I haven't worked on a clamp for years now, maybe it works better maybe it doesn't. I look at it as its more money spent, that I don't thinks really required when you could just use the tractor. Everyone's entitled to there own opinion. Maybe there's more money in the job now?
Some of the crappy little pits i used to fill barely had room for one tractor let alone two.
 

bitwrx

Member
Apart from the fendt having 50mm wider rear tyres they where the same. So on that theory the heavier tractor should have the lighter foot print.
Contact patches have a length as well as a breadth. Length is variable, depending on tyre pressure (for a given tyre diameter and axle load). It is accommodated by flex in the sidewall. Lower tyre pressure, more sidewall flex, longer contact patch, larger contact area. Tractor weighs the same, therefore lower average ground pressure.
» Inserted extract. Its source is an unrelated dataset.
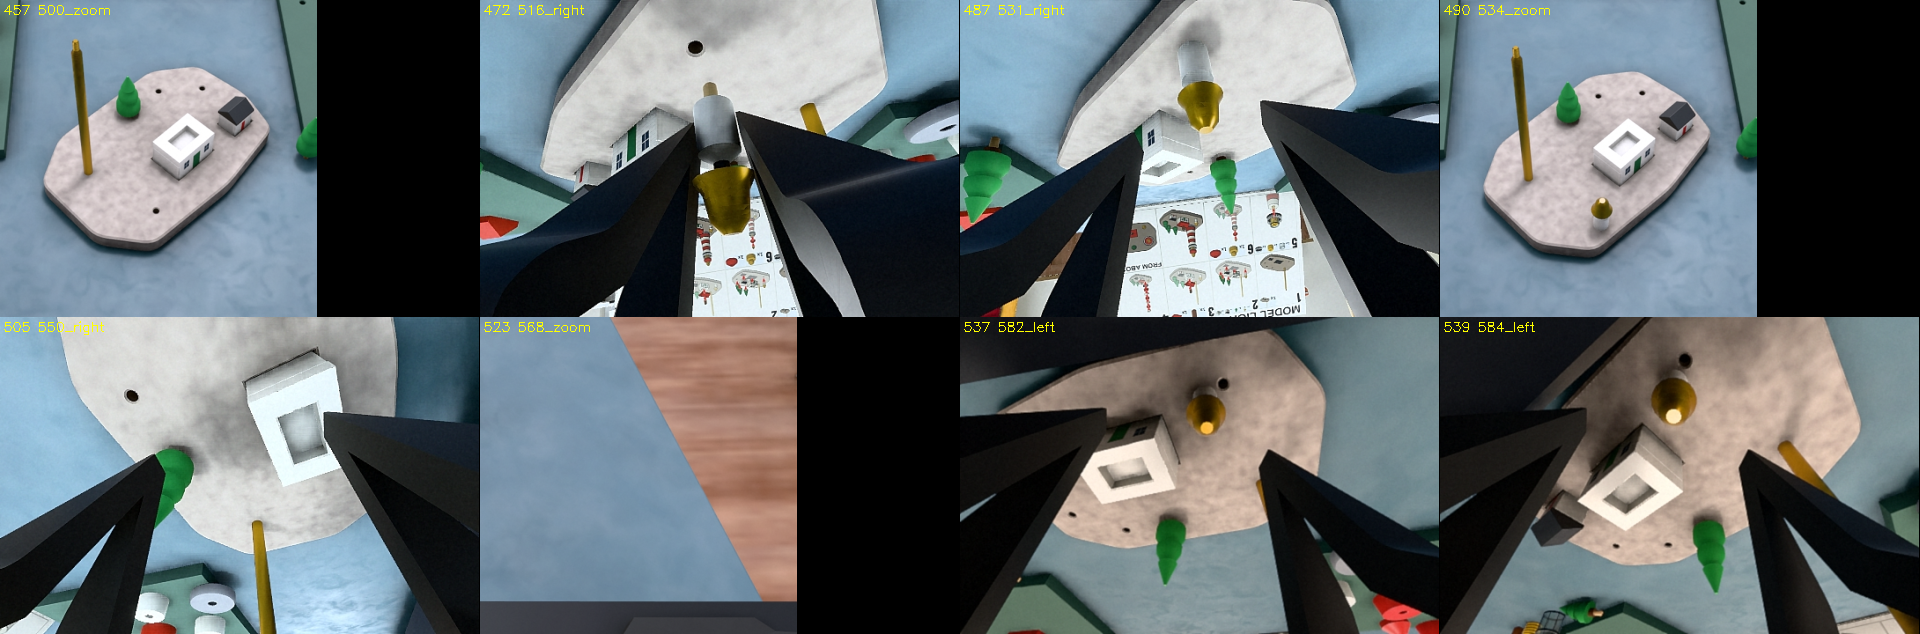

Simple (apart from the complicating effects of lugs, and carcase thickness, and behaviour of the ground/silage/whatever you're driving on).

Quite how this all translates into silage compaction I don't know, but it's not necessarily true to say 5t spread over a width of 3m is any better or worse than a tractor plus weights spread over 2*650 tyre widths. As your experience with your 6430 and 820 shows, theory is somewhat lacking when it comes to the real world. Likewise a judgement may sound implausible without a theoretical basis to back it up.
 

james ds

Member
Location
leinster
you need to have a look at good silage you toy town loader will never in a million years roll a pit as well as a compactor can, but jimmy boy is the silage king & we all know nothing about making a quality feed ,
So our loader including fork is 16 ton , add on 2 or 3 ton of grass , so we’re about 19 ton , with the majority on the front wheels , say 11 ton between two wheels and you think that 5 ton over 3 meters is heavier , this story is getting very like your 29 mpg story.
 

Bloders

Member
Location
Ruabon
So our loader including fork is 16 ton , add on 2 or 3 ton of grass , so we’re about 19 ton , with the majority on the front wheels , say 11 ton between two wheels and you think that 5 ton over 3 meters is heavier , this story is getting very like your 29 mpg story.
its nothing to do with weight, its all to do with pressure.
 

bitwrx

Member
So a tractor on 16 inch tyres exerts the same ground pressure as it would on 10 inch tyres?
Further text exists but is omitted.